Refugees Express Their Hopes at Romanian Art Workshop

Waiting to be resettled, refugees in transit keep cheerful by painting on T-shirt

Ameira Hasaballah, originally from Libya, is painting a T-shirt. She uses vivid yellows and reds to depict a majestic tree with strong roots. “When I left Libya, my father told me I needed to be strong for my kids, as strong as the roots of a tree,” she says.

Ameira, 34, is taking part in an art workshop, organised by UNHCR and its partner AIDRom (the Ecumenical Association of Churches from Romania), to comfort and encourage refugees through the COVID-19 pandemic.

When a group of 45 refugees evacuated from Libya arrived at the Emergency Transit Center (ETC) in Timișoara in March 2020, everyone thought they would be spending no more than a couple of months there before moving on to new homes in countries accepting them for resettlement.

But the pandemic and ensuing lockdown forced a change of plan and delayed their departure. Knowing how disappointed and frustrated the refugees would be feeling, UNHCR Romania and AIDRom stepped in to protect their health and keep their spirits up.

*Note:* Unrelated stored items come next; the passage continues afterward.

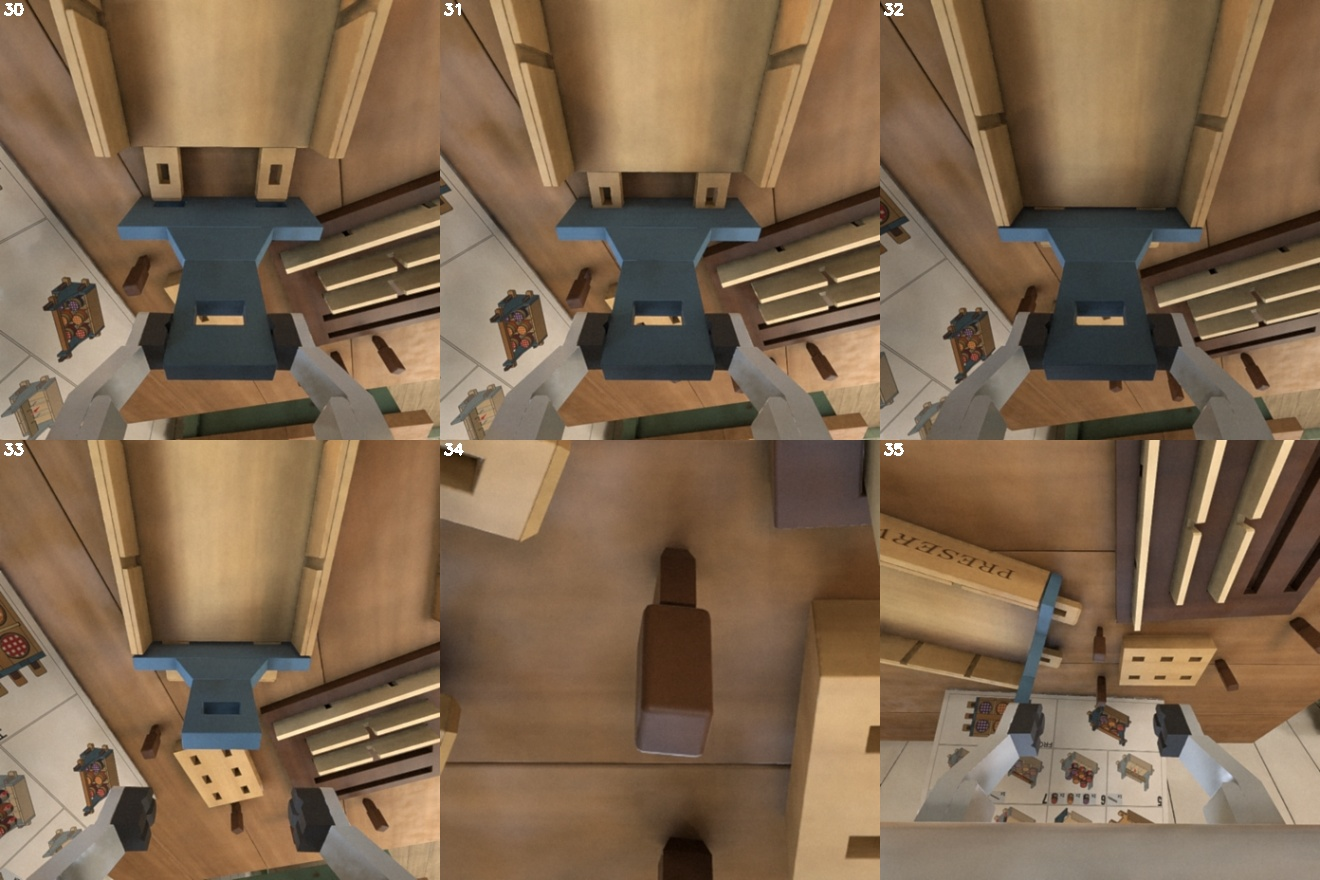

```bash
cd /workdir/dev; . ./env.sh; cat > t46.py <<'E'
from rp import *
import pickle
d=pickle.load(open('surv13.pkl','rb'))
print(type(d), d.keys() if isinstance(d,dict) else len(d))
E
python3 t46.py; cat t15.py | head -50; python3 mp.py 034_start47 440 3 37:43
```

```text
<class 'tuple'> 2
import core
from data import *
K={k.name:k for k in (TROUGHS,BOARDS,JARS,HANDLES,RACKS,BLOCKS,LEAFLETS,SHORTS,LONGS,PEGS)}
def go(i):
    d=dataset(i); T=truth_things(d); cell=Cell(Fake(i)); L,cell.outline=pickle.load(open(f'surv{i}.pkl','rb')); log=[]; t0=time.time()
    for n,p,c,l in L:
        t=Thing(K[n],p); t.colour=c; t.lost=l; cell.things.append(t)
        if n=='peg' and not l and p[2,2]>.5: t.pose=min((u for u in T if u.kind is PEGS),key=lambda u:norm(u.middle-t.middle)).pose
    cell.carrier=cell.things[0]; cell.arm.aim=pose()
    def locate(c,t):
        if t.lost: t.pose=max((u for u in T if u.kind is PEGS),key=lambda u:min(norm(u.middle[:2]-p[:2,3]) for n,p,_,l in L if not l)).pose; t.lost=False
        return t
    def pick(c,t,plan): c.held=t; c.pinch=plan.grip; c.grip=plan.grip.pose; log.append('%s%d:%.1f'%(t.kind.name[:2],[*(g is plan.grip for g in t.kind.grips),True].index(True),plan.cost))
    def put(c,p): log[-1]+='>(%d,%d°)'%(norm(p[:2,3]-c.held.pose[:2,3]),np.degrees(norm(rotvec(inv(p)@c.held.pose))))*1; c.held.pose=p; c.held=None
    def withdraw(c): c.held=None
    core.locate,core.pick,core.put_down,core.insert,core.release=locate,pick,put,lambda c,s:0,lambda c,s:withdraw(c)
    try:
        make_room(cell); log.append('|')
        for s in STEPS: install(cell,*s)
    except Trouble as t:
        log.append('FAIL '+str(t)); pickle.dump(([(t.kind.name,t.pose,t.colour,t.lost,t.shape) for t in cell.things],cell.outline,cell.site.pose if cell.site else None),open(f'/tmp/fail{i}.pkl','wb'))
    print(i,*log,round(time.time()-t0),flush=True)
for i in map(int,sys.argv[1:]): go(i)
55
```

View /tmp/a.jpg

Art is a form of coping with all the changes in their lives, especially in the context of the pandemic. It helps amplify their emotions and keeps their hopes alive

On a sunny morning, staff at the ETC prepare for the workshop, which will be led by Romanian artist Livia Mateiaș. Tables are lined up in the yard and colourful painting sets and white T-shirts are laid out. Refugees gather round. Unable to contain their enthusiasm, the children immediately start drawing on large sheets of paper.

The past months have been difficult for the refugees. To help them pass the time and reduce anxiety, UNHCR proposed various activities, from sports to language classes. Now Livia invites them to shape their thoughts and emotions on T-shirts, as art can be healing.

Ameira has been through some traumatic experiences. Born in war-torn Libya, she married in 2014 and moved with her husband to Sudan. But the couple found nothing but insecurity there.

In 2018, her husband set off by sea to try and find a new life in Europe. “I never heard from him again,” she says. “I looked everywhere but there was no sign of him. He was declared a missing person. My life was crushed.”

Ameira returned to Libya, eight months pregnant with her second child. Her two sons, Shareef, 5, and Ameer, one, are with her now at the ETC.

When circumstances allow, they will start a new life in Norway. “I will have a chance of normality,” she says. “I am looking forward to finally settling in Norway, where they have real rights for women and children.”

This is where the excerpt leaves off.